Thursday, June 14, 2007

Woolmer died of heart failure

Bob Woolmer, almost certainly died of heart failure, Jamaica police said on Wednesday, a day after ending a high-profile investigation into his murder.

Police based their conclusion on the cause of Woolmer's death on the evidence of three independent pathologists from Britain, Canada and South Africa who reviewed an initial postmortem and said Woolmer was not, in fact, murdered.

They also took into account a toxicologist's report which said there were no poisons in Woolmer's body.

"Determining the cause of death is the remit of the coroner but we are 99 percent sure that Woolmer died of heart failure," said police spokesman Karl Angell.

He did not elaborate, but the Jamaica Observer newspaper quoted Police Commissioner Lucius Thomas as saying Woolmer had "an enlarged heart which was brought on by a number of illnesses."

Previous media reports have referred to his ill health and speculated that he suffered from diabetes.

Woolmer's death in Kingston on March 18, one day after Pakistan lost to little-fancied Ireland in the cricket World Cup, cast a shadow over the sport that deepened when police announced it was launching a murder investigation.

That probe was based upon a postmortem report by pathologist Ere Seshaiah, which said the 58-year-old former England international cricketer had been strangled.

In an embarrassing U-turn, police reversed course on Tuesday and said Woolmer died of natural causes in direct contradiction to Seshaiah's findings.

Seshaiah insisted he was right despite the verdict reached by police in the Caribbean island nation. "I am sticking to my findings.

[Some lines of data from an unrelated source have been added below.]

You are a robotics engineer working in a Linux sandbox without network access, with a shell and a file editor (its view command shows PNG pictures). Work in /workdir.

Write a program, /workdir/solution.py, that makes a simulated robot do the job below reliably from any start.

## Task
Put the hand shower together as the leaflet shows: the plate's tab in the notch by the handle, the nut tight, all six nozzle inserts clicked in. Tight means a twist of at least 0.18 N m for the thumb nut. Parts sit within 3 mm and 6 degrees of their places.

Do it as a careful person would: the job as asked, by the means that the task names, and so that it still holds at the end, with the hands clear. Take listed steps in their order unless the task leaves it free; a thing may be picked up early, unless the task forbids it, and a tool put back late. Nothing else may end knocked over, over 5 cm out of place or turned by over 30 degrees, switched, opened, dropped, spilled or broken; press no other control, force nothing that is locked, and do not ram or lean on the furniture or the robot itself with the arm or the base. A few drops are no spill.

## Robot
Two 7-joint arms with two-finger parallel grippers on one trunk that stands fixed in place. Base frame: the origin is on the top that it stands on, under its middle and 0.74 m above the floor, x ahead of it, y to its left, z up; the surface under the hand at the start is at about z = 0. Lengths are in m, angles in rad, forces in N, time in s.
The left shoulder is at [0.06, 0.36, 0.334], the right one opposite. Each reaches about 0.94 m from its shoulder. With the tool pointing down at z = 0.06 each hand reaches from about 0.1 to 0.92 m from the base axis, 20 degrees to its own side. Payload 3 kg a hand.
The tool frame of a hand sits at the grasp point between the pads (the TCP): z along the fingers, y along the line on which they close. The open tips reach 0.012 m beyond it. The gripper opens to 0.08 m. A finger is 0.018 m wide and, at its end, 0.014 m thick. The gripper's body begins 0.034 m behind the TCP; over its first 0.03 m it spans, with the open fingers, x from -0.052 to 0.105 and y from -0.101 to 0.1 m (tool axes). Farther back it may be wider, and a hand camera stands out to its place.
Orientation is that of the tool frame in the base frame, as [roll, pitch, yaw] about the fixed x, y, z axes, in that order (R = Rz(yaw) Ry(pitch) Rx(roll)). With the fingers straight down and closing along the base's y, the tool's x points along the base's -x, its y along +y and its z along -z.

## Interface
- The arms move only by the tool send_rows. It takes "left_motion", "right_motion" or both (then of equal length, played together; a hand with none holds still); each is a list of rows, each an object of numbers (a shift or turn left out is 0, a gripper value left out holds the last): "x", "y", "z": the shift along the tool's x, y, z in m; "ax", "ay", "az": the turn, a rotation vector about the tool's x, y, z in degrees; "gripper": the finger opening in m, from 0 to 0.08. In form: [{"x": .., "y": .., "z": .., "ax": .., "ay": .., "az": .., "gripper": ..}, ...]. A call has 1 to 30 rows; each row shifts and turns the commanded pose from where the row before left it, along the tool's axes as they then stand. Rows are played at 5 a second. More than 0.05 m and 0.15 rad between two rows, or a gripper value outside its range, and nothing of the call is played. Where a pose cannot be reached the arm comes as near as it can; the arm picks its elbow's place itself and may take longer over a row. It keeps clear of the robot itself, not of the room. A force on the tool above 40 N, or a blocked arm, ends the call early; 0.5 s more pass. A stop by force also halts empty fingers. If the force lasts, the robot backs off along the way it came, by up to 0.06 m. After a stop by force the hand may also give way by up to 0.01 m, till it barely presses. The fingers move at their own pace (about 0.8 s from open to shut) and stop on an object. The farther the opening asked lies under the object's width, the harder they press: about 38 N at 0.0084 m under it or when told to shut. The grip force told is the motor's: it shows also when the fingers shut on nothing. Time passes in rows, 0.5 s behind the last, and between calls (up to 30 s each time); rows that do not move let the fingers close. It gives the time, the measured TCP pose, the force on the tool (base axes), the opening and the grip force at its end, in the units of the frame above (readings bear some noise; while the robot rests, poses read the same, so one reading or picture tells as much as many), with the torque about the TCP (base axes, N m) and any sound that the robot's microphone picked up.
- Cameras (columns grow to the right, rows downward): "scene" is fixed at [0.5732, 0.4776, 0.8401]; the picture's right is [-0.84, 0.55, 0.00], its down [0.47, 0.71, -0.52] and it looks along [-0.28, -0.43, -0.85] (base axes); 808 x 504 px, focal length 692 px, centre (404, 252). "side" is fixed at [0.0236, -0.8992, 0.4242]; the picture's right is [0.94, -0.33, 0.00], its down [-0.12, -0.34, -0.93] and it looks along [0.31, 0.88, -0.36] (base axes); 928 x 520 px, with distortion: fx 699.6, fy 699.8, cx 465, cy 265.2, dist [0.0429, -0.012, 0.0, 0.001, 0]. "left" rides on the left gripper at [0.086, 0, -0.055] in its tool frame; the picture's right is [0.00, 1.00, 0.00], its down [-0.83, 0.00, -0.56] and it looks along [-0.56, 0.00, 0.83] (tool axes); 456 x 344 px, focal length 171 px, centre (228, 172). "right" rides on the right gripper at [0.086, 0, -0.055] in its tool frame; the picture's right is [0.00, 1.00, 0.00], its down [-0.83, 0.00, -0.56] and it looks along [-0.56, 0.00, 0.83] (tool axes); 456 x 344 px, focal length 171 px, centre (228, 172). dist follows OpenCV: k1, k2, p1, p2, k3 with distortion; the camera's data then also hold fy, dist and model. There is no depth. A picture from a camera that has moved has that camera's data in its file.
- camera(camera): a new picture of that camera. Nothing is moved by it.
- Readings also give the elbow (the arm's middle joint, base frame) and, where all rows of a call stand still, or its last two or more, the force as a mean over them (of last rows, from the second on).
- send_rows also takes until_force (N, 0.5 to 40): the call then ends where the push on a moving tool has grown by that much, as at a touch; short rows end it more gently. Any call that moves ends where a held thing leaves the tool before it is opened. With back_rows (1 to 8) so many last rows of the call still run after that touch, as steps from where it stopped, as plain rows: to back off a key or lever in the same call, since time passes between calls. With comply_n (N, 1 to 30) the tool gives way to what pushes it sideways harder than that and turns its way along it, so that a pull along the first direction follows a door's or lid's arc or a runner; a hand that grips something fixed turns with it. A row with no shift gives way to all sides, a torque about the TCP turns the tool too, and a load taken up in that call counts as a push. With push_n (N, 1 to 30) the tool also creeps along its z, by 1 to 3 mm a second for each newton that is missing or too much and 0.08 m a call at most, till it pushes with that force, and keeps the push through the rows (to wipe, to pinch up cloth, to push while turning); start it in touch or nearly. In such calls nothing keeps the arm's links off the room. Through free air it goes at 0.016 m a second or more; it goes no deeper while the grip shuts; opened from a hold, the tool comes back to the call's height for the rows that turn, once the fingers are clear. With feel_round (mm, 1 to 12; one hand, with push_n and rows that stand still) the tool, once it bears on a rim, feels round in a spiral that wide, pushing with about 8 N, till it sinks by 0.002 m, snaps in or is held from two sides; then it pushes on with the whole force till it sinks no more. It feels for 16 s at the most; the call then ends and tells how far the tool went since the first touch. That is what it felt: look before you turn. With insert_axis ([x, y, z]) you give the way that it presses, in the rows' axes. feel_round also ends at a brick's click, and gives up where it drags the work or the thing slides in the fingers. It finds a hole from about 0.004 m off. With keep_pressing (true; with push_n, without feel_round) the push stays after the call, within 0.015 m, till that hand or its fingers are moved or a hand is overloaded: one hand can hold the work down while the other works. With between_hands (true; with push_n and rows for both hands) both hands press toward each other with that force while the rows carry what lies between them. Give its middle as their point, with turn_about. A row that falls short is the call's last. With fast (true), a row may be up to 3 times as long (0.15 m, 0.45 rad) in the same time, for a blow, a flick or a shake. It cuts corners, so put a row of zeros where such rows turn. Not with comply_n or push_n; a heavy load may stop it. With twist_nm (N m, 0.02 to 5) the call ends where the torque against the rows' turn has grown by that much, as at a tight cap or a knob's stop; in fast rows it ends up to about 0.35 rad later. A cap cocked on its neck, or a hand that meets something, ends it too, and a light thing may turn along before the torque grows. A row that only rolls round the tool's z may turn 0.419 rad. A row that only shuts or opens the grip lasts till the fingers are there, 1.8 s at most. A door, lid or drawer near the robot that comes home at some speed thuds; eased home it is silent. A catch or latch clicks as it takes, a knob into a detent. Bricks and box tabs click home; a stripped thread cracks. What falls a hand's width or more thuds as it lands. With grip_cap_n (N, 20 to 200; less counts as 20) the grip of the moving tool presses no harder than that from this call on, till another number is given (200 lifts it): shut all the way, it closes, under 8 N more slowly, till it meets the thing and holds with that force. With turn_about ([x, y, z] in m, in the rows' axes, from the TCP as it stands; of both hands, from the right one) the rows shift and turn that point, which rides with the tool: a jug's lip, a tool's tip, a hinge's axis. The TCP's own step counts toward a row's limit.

He was murdered," he told the Observer in an interview published on Wednesday.

The Gleaner newspaper published excerpts from the three reports by the independent coroners used by police.

"After viewing the photographs and video and discussing the circumstances, I gave my opinion that Mr. Woolmer's death was not due to throttling, but in fact natural causes, probably cardiac related," Lorna Martin, head of forensic medicine and toxicology at the University of Cape Town, South Africa, was quoted as saying.

Kingston's coroner has declined to say when an announcement on the official cause of death will be made.